Your partner has been giving you the cold shoulder for most of the morning. When you ask what’s wrong, the answer is a very chilly ‘I’m fine’.
We’ve likely all been on the receiving end of this type of response, and some of those reading this may recognize themselves in the scenario above.
Passive-aggressiveness is fairly common in our culture, and can range from subtle (the silent treatment, use of sarcasm, hiding ‘digs’ behind the veneer of humor) to more overt and serious (withholding affection and attention, constant verbal negativity/hostility, manipulation, sabotage).
Passive-aggressiveness, like many other unconscious behavior patterns, is largely a learned response to an environment in which a child or youth was not permitted to express their needs, desires, or emotions freely because they feared reprisal (punishment, abuse, neglect, loss of love and affection) for doing so.
Alternatively, one or both parents may have been passive-aggressive. In this environment, the child might learn that it’s not ok to express anger or frustration, to say no, or to ask for what they need. In response, the child learns to suppress his or her true feelings and desires. Hostility and resentment build as a result.
Unfortunately, these suppressed feelings and desires don’t disappear, and instead leak out in unhealthy ways, sometimes in an overtly aggressive manner, but often in more subtle but no less damaging passive-aggressive behavior. While many of us may resort to this type of language or behavior on occasion in our adult relationships, the passive-aggressive personality type uses it as their primary means of expression, and as a way to maintain control and power through manipulation.
The hidden or indirect hostility, and often toxic negativistic attitude of the passive-aggressive person is a harmful defense mechanism that can slowly destroy relationships. Here are six ways passive-aggressiveness does just that:
1. Less Intimacy
The passive-aggressive typically fears intimacy, and so has difficulty establishing close, personal relationships with others. This creates distance and isolation for the passive-aggressive as well as for those in relationship with them.
2. Lack of Trust
Because passive-aggressive behavior is deliberately ambiguous and indirect, others have great difficulty trusting those who exhibit it, sometimes without being fully conscious of why.
The driving force behind much of the passive-aggressive’s behavior is to manipulate situations and other people in order to get their needs met.
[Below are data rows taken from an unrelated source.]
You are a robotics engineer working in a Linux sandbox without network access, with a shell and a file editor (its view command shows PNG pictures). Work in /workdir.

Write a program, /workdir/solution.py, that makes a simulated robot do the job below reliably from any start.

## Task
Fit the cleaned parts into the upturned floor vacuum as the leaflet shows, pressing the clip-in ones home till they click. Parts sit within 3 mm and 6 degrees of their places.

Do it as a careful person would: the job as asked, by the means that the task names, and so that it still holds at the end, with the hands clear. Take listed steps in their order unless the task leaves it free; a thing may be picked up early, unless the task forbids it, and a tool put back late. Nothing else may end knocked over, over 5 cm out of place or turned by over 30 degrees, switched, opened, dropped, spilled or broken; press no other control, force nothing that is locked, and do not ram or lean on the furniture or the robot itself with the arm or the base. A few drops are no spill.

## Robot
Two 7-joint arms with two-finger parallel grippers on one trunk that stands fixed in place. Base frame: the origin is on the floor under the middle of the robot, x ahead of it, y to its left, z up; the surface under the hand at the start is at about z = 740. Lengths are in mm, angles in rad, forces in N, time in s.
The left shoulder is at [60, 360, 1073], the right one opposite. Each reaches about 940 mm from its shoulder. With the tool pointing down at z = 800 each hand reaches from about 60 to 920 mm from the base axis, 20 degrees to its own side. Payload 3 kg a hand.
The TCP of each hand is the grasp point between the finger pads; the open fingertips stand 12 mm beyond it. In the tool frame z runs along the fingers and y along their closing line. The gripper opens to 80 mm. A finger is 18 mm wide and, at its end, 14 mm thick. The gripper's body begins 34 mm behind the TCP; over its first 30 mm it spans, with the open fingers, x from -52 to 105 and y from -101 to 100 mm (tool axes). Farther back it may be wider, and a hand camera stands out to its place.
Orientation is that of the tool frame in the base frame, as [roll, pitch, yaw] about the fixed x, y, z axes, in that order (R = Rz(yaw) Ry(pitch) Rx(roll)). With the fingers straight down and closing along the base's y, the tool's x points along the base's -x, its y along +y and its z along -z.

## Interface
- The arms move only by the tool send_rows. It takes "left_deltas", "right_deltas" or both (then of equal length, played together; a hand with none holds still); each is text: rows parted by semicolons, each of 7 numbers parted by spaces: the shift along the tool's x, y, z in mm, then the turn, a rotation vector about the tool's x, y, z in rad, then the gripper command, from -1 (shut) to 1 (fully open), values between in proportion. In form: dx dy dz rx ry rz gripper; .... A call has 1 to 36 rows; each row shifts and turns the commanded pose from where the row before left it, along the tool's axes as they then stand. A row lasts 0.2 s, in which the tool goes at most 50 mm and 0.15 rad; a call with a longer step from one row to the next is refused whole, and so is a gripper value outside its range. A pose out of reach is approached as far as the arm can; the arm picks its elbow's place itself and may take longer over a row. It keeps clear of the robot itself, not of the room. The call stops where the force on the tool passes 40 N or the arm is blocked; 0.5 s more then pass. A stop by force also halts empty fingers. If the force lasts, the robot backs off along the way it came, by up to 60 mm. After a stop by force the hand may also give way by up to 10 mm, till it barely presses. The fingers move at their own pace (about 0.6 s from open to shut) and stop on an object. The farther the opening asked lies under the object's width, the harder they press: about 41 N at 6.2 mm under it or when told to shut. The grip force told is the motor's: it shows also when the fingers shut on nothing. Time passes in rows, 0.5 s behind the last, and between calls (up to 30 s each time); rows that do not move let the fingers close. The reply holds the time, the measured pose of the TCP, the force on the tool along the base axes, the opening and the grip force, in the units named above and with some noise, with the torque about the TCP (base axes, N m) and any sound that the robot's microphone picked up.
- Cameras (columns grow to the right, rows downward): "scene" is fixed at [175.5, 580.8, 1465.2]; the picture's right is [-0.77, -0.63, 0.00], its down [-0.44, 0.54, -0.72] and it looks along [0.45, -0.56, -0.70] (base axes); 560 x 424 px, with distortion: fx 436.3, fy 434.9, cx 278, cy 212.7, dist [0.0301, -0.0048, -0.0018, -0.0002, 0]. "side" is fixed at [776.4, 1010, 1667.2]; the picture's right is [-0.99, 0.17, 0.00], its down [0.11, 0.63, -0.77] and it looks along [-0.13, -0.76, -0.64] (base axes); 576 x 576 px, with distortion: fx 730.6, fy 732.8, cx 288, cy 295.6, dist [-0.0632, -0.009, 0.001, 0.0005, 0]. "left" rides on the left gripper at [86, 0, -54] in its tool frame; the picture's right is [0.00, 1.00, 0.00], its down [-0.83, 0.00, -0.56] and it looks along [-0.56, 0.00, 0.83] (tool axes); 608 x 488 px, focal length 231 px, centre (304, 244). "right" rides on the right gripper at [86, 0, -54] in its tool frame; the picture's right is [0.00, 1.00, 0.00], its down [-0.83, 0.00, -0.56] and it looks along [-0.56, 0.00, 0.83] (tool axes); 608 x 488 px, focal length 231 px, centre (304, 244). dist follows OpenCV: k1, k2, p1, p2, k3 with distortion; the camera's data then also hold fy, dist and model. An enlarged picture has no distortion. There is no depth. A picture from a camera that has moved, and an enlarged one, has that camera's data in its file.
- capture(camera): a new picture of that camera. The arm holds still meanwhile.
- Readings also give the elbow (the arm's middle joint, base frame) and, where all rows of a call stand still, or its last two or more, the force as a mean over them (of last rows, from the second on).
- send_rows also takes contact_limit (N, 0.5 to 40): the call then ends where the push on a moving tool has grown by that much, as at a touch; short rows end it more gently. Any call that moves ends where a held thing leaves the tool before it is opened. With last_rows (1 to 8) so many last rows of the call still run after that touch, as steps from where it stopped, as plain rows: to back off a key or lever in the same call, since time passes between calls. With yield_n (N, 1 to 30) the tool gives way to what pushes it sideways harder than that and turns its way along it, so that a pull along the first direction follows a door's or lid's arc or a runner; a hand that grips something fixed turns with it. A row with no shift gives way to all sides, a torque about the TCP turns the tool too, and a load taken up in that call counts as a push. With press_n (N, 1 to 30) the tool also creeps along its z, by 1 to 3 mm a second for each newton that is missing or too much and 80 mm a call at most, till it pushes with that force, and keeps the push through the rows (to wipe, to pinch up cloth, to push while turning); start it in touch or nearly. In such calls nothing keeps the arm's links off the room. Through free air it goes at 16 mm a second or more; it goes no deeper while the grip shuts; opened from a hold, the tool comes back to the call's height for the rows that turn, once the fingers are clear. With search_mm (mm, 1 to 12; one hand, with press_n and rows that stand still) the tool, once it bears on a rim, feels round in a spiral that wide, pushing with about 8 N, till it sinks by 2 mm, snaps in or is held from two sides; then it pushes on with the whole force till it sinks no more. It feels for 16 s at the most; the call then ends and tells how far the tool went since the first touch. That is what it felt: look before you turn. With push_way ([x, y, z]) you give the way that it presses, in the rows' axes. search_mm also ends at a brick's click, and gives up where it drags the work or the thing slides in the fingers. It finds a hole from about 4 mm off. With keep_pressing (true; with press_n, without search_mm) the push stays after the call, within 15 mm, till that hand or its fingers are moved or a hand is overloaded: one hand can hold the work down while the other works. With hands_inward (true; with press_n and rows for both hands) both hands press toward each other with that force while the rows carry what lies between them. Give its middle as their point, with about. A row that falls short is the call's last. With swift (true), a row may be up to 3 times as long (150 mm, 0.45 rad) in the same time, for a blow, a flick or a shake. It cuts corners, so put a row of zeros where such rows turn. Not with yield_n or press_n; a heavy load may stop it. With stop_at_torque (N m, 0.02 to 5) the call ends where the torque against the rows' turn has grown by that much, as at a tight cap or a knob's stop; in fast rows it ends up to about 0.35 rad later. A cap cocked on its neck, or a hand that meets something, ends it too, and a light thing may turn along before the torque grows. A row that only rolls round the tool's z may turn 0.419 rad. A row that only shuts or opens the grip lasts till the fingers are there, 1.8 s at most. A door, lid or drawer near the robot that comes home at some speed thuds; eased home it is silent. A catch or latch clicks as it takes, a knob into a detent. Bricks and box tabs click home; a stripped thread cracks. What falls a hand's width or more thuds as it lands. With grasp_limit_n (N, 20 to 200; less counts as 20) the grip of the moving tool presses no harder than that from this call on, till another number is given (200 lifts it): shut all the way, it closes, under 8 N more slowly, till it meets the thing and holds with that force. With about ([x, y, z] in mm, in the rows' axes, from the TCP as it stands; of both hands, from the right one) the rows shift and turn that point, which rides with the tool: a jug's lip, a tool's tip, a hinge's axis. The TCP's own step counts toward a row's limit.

They use manipulation to maintain a sense of power and control; unfortunately, power struggles require the ‘other’ to submit and take a lower position, which is ultimately damaging to their self-esteem.
The passive-aggressive will typically be very uncomfortable and unwilling to accept responsibility for their actions and behaviors. Instead, they blame their partner for any relationship issues, leaving no room for the partner to have their own needs met.
5. Frequent Fighting
Because passive-aggressive behavior and language often sparks defensiveness in others, these relationships will be marked with plenty of fighting and arguing. In addition, there is seldom any resolution because the passive-aggressive refuses to accept responsibility.
Quite often, the passive-aggressive person is overly negative, engaging in frequent criticism of and complaining about others, which breeds a toxic environment from which support, playfulness and fun are largely missing. This can be particularly damaging to children of passive-aggressive parents.
Ultimately, the passive-aggressive individual is no different from anyone else in that they are simply trying to get their needs met, though they subconsciously lack the confidence to do so directly. Their actions, albeit often painful and destructive to themselves and others, are motivated by a basic need for acceptance and love.
If you are in a relationship with a passive-aggressive, or if you recognize many of these behaviors in yourself, it’s important to understand the underlying motivation. In this way, you can maintain a level of compassion for those involved, even as you work towards addressing the problem and changing the behaviors.